Mo Xi s'approcha lentement de la calèche. Au moment où elle allait soulever le rideau gris taché de sang pour examiner la scène, une épée jaillit soudain de derrière le rideau, droit sur elle. La personne à l'intérieur de la calèche dégaina son épée, mais sa vitesse et sa puissance étaient bien inférieures à celles de Mo Xi. Cependant, cette épée était véritablement extraordinaire. Sa lame était glaciale, comme l'aube d'un crépuscule. Son manche était noir comme l'encre, imprégné de la pureté du ciel et de la terre. Immobile, elle était aussi froide que l'hiver
; en mouvement, elle était plus agile qu'un serpent, son aura ruisselant comme le printemps. Mo Xi n'osa pas se montrer imprudente et, presque instinctivement, dégaina Cheng Ying de sa poitrine pour parer le coup.
Les deux épées s'entrechoquèrent, mais aucun bruit de métal frappant la pierre ne se fit entendre ; elles s'affrontèrent directement par l'énergie de leurs lames. Mo Xi fut stupéfait. Une épée capable d'enflammer l'intention de Cheng Ying au premier contact devait être un chef-d'œuvre sans égal.
La valeur d'une épée sans pareille ne réside pas dans son tranchant, mais dans l'énergie qu'elle renferme, dans son âme même. Certains forgerons du monde des arts martiaux croient même qu'une épée légendaire possède une volonté propre, indépendante de son porteur, et ils consacrent leur vie à forger une telle épée.
Après trois mouvements, Mo Xi aperçut enfin la personne dans la voiture, vêtue d'une robe noire.
Depuis sa naissance, aucun moment ne l'avait autant bouleversée.

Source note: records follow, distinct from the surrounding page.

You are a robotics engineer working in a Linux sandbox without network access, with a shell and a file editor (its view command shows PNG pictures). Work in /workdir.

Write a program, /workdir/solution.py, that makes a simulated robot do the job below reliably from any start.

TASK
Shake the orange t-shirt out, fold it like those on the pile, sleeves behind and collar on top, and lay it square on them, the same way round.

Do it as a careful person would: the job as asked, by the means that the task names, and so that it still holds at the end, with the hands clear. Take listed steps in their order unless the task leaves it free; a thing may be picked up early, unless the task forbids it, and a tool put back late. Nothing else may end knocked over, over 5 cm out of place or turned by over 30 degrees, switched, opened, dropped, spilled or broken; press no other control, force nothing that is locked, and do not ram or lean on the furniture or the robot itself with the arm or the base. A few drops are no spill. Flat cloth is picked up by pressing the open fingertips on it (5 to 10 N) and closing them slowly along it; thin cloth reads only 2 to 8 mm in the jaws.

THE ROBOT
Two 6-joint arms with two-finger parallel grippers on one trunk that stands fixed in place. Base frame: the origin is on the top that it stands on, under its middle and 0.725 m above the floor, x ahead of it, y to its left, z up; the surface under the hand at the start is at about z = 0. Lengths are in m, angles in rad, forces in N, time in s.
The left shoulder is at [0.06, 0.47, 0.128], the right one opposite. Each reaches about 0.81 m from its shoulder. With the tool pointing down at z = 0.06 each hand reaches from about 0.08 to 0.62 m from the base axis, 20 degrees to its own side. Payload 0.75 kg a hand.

C'était un visage qui hantait ses rêves, un visage qu'elle n'oublierait jamais. Du coin des yeux jusqu'au bout des sourcils, tout lui était incroyablement familier ; seuls les traits avaient mûri. Mais les émotions qui se lisaient dans ce regard lui étaient totalement étrangères ; la chaleur et la tendresse d'antan avaient fait place à une lueur froide et intelligente. Comme frappée par cette aura glaciale, Mo Xi ralentit involontairement ses mouvements.
Au même moment, plus d'une douzaine d'experts l'encerclaient, mais la personne à l'intérieur du wagon restait immobile. Le rideau tomba et Mo Xi crut un instant que le regard qu'elle venait de recevoir n'était qu'un fruit de son imagination, une illusion née de ses rêves les plus fous.